Village in Kent, England

Kingsnorth is a village and civil parish in the Borough of Ashford in Kent, England. The civil parish adjoins the town of Ashford.

==Features==
The Greensand Way, a long distance footpath stretching from Haslemere in Surrey to Hamstreet in Kent, passes through the parish on the final stretch.

The hamlet of Stubbs Cross is close to the village.

The village's parish church is dedicated to St Michael and All Angels; the nave in its current state dates from the fourteenth century. The stone used in the building is Kentish ragstone. The church has a stained glass window which depicts Saint George and the Dragon and which is thought to date from 1400.

The large population of the parish is due to housing estates adjoining Ashford falling within the parish boundaries. These include Park Farm which is also the site of a large supermarket.

==History==
A Roman settlement was discovered at the crossing of two important Roman roads on Westhawk Farm. The centre of the settlement has been preserved unexcavated as an open space, but before building began on the rest of the site, part of a Roman road was uncovered. There was evidence to show that there had been timber buildings at the side of the road, some of which were associated with ironworking. A shrine or temple was also found, with a water-hole which contained 74, mostly 2nd-century coins probably left as offerings. Over 250 coins and many other artefacts were discovered on the site together with a Roman cemetery and an Iron Age burial.

A transcript of the Domesday Book of 1086 indicates that there was a settlement at Kingsnorth controlled by the Manor of Wye. One explanation of the name is that it derived from the Old English cyninges snad, detached land belonging to a royal estate. Another suggestion is that the settlement took its name from Jutish people 'Kyn', kin folk, who settled on a wooded hill or 'snode'. Other early variations of the name are Kyngsnode; Kynsnoth, Kyngesnothe and Kingessnode.

There was a moated mediaeval manor house north-east of the church; the site of the house is now covered by modern buildings but the moat still exists.

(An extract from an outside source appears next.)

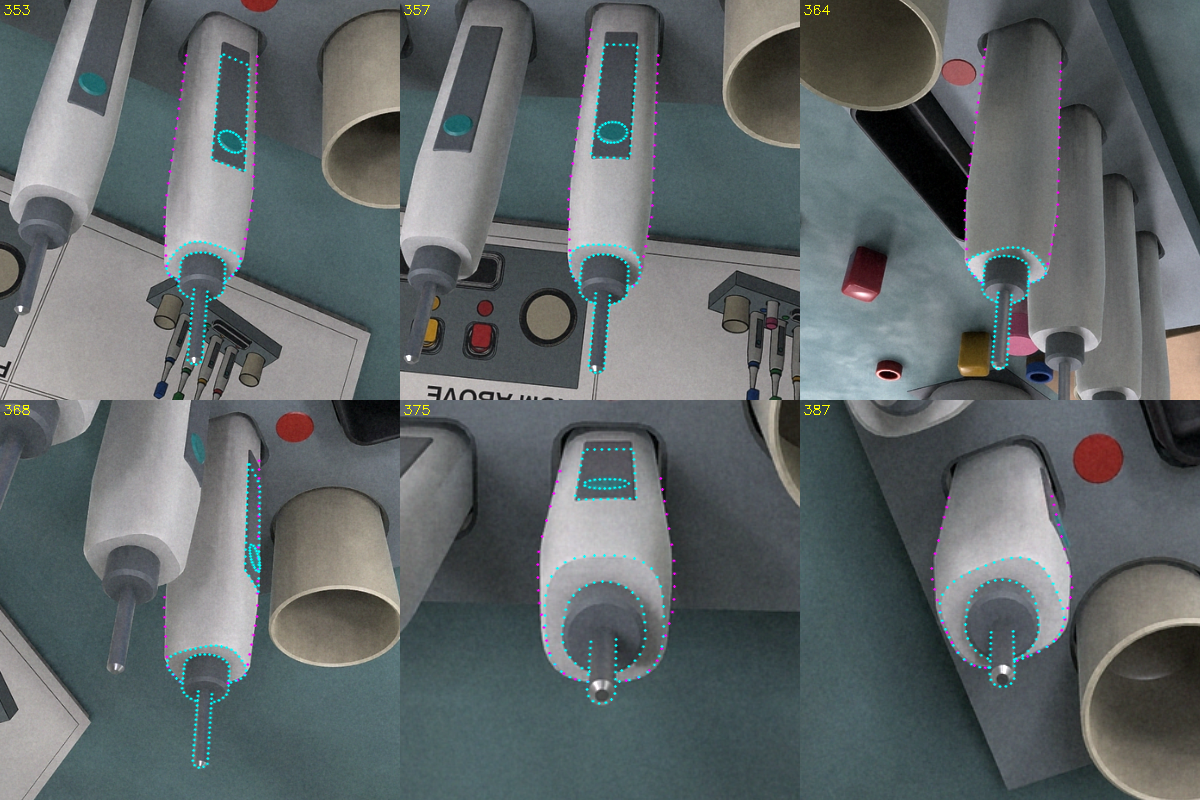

An industrial school for boys, Stanhope Industrial School, was set up in the village by Kent County Council in 1874. It was evacuated to Brecon in 1940, and did not return after the war.

The RAF and USAAF occupied RAF Kingsnorth, an airfield close to the village, during World War II.

There is a Second World War pillbox near Westhawk Farm which is listed. The list entry reads, in part, "The Type 24 pillbox at Westhawk Farm survives well, and serves as a reminder of the strategic importance of this part of Kent in the communication network of south eastern England, during one of the greatest conflicts of the 20th century".

==Transport==
Kingsnorth is bisected by the A2070 Ashford to Hamstreet road. It briefly has a dual carriageway within it, as well as along its nearest border with Ashford, which serves as its main approach road. The road network is otherwise almost a wide grid with slight curves.

In 2018 it was proposed to give the village its own station on the Marshlink Line. After an assessment, it was decided that there was no viable business case, and the plan was not pursued.

The village is served by regular buses to Ashford.